Alive and Thinking in Cyberspace: Pam's take on just about everything

Sexy Braininess, in Many Voices

Congratulations to Linda, from Fontana, CA, for winning my just-finished contest, where I asked entrants to tell me briefly, in their own words, why booklovers are such sexy people.

I picked Linda randomly (such being the rules of my contest page), but her entry was certainly striking: It’s “because,” she said, “we know everything from the book of love,” an answer that spans centuries of great thoughts from the classical philosophers to brilliant R&B cut of my youth, Who Wrote the Book of Love?

I’ll be posting other similarly striking responses through this week, while I prepare the next contest — which I’ll put up this Friday.

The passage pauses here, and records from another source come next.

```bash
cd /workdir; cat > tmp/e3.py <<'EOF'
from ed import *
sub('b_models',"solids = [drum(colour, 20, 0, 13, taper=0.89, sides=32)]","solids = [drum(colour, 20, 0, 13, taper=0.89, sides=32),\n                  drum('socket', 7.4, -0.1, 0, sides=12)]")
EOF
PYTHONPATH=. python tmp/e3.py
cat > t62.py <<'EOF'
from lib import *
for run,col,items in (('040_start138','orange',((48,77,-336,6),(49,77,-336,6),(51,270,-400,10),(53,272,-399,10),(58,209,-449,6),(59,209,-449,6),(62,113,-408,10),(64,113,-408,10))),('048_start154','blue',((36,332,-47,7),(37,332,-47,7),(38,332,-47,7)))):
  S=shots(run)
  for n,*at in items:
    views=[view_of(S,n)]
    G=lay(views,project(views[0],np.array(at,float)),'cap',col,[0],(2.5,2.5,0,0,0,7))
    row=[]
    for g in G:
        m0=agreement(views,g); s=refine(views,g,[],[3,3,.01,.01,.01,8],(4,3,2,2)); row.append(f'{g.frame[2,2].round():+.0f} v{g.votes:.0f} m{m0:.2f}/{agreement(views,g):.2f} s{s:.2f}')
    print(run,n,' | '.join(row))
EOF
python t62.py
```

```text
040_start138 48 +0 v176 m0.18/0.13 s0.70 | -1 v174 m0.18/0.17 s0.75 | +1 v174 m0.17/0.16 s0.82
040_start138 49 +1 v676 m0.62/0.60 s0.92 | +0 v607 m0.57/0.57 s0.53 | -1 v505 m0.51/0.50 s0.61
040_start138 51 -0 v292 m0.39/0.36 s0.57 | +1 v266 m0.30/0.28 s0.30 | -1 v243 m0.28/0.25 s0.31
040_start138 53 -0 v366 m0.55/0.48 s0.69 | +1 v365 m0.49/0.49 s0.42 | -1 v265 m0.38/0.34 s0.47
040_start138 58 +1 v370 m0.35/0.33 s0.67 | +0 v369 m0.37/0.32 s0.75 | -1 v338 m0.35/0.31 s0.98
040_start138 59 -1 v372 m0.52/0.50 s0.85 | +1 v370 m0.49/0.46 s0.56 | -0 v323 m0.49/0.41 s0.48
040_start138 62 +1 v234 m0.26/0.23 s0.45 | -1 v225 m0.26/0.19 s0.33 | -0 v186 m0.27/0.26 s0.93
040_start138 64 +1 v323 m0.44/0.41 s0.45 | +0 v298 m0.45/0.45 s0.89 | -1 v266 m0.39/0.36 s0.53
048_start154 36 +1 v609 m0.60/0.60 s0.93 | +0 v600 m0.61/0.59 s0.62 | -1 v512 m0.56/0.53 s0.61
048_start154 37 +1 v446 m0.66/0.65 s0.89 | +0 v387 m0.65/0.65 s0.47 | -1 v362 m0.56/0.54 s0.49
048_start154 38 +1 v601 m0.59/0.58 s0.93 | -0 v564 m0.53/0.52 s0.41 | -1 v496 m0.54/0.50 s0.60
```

But right now I gotta go, to put Linda’s prize in the mail: two lovely bookloving romance novels the brilliant Miranda Neville, one by me, and a little excellent chocolate, to make the experience that much sweeter.

Time is Growing Short

Just one more day for the passionate bibliophiles among you to enter my current contest and win autographed copies of two of Miranda Neville’s smart and sexy historical romances – The Wild Marquis and The Dangerous Viscount, both of which take place among a community of Regency book collectors, and both of which I loved and recommend most heartily to… well, exactly to the sort of dreamy, romantic, very readerly reader who likes my stuff, which is, after all, why you’re visiting this site in the first place, isn’t it?

Not only that, but the winner will also get an autographed copy of my story of love and sex among booklovers, set in France before the Revolution, The Bookseller’s Daughter. Oh, and some chocolate, too.

My contest is easy and fun — this time you don’t even have to read an excerpt (though of course you can, if you want to). Just tell me, briefly, in your own words, why booklovers are such sexy people. And then (yes, it gets better!) double your chances to win by visiting Miranda’s lovely site and entering her twin contest.

But you’ll have to hurry. Because both contests end at the stroke of midnight, tomorrow, February 22nd.

A Movie Valentine

I write, I sometimes say, because I can’t dance.

Whatever wonderful bodily in-sync-ness, with the world, with a lover, with oneself that the best dancers have… I most emphatically do not have, except when it comes to words and sounds and sentences.

That’s where I can dance, and (in the mysterious ways of desire) that’s what makes me love what I can’t do even more passionately. Which is what makes me want to share this movie dance valentine with you today.

From the not-very-good 1958 movie version of the great musical Damn Yankees, the witty, sublimely sexy dance duet by Gwen Verdon and her husband and choreographer Bob Fosse — occasioned, with utter narrative clutziness, when some nonentity played by Fosse unaccountably wanders onto the screen to do this “Who’s Got the Pain When They Do the Mambo” routine with the movie’s female lead, Lola, played by Verdon.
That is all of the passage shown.